As we move into this fall, many of you will be performing pregnancy diagnosis on your cow herd. With the heat and drought we have had this summer many of you may wonder what the impact may be on your reproductive success.
The first impact on reproductive success you may have seen is decreased estrus detection rates if you synchronized your cows/heifers. When the weather is too hot, animals tend not to move around as much and do not show signs of standing estrus. Heat detection is a vital part of getting more animals pregnant. Since fewer animals are seen in heat, fewer animals can be inseminated. In this case, timed artificial insemination (TAI) would be the best protocol to use, because it eliminates heat detection. Timed AI has increased pregnancy rates over animals inseminated 12 hours after estrus detection in conditions of heat stress. This is most likely due to fewer animals showing signs of estrus when under heat stress.
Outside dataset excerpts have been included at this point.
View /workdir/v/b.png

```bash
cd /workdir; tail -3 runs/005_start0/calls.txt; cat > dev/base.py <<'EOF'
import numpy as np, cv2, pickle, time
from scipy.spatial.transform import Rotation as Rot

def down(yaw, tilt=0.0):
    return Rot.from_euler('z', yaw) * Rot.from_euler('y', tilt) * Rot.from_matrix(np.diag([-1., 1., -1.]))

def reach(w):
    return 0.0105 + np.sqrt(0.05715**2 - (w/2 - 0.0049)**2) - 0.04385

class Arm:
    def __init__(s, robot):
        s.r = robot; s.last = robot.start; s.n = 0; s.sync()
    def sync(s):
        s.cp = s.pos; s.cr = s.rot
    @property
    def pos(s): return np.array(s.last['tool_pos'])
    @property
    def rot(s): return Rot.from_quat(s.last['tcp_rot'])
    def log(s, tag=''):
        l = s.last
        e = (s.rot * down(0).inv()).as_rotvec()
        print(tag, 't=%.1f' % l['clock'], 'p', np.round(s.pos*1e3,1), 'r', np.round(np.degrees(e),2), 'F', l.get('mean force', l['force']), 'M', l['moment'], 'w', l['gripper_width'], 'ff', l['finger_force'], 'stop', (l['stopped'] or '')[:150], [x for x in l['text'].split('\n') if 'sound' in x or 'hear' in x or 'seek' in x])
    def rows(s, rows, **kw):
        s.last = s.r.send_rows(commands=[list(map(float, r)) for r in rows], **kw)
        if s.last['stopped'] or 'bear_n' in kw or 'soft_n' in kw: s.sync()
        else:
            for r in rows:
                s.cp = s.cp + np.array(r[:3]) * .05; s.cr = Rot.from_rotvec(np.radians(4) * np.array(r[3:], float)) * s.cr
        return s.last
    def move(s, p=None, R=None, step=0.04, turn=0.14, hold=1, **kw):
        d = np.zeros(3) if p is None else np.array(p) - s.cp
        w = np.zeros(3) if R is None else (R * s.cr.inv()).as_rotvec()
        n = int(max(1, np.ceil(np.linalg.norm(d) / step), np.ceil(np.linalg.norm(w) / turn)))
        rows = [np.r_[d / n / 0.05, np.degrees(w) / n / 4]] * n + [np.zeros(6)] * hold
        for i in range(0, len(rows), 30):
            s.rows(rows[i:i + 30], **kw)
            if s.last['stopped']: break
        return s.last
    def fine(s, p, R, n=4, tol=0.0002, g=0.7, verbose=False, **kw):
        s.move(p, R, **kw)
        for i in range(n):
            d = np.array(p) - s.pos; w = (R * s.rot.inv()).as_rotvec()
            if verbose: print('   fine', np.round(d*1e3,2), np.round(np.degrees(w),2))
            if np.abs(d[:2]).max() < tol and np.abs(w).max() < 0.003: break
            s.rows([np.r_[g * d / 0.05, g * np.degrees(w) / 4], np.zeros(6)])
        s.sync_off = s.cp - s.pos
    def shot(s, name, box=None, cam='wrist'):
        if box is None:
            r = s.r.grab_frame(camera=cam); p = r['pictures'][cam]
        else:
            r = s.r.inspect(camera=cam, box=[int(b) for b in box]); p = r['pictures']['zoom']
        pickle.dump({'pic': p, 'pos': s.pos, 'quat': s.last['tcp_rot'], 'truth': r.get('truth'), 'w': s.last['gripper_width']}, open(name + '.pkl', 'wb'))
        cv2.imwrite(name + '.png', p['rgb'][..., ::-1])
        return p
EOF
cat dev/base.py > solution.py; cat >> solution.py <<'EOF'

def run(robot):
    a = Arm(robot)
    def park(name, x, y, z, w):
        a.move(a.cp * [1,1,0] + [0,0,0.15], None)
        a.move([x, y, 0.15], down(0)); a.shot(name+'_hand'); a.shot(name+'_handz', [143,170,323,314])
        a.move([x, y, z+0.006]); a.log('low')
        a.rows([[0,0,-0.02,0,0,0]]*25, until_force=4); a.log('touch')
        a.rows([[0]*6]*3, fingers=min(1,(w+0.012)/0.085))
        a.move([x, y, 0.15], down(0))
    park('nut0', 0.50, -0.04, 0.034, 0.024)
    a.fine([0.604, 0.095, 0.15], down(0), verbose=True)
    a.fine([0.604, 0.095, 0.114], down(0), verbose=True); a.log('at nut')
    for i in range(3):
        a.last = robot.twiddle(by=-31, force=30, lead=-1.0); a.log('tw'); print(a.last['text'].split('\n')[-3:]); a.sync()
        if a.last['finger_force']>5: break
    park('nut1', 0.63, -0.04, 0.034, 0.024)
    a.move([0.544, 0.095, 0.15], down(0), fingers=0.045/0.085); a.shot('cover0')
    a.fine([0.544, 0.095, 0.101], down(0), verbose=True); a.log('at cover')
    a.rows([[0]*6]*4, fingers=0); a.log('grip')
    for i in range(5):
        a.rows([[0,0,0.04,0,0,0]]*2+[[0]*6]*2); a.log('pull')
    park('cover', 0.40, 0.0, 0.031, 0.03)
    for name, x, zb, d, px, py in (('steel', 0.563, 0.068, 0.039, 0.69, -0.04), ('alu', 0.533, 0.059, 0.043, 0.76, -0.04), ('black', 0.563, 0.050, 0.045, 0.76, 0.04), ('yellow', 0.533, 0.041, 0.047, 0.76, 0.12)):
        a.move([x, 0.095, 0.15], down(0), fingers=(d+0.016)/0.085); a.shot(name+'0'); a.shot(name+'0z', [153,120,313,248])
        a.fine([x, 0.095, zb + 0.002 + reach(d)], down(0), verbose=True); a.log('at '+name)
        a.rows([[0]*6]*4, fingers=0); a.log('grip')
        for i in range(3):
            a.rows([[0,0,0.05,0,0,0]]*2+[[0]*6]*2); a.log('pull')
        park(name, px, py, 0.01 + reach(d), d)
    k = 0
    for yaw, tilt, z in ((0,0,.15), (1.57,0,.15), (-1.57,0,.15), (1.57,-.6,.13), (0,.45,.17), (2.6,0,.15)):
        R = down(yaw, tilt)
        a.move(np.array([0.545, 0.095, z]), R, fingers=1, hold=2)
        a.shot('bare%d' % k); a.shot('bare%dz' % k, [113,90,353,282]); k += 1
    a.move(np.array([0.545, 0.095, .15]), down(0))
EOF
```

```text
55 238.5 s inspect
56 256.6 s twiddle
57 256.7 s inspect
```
The early stage of development is the time point when the embryo is most susceptible to increased temperatures. Temperature, humidity, radiant heat, and wind all affect heat stress in cows. The rectal temperature of cattle is normally 102.2oF, and an increase in rectal temperature by as little as 2oF can result in decreased embryonic development. When rectal temperatures reach 105.8oF for as little as 9 hours on the day of insemination, embryonic development can be compromised. Heat stress has also been shown to change follicular waves, resulting in reduced oocyte quality. Researchers have shown that heat stress 42 days prior to and up to 40 days after breeding can affect pregnancy rates. However, for those of you that use embryo transfer in your operation, using embryo transfer during times of heat stress can increase pregnancy rates. High quality, fresh embryos have been proven to increase pregnancy rates over AI in heat stressed cows. Embryos at time of embryo transfer can adapt to the elevated temperatures. Therefore, use of embryo transfer during times of heat stress can improve pregnancy success.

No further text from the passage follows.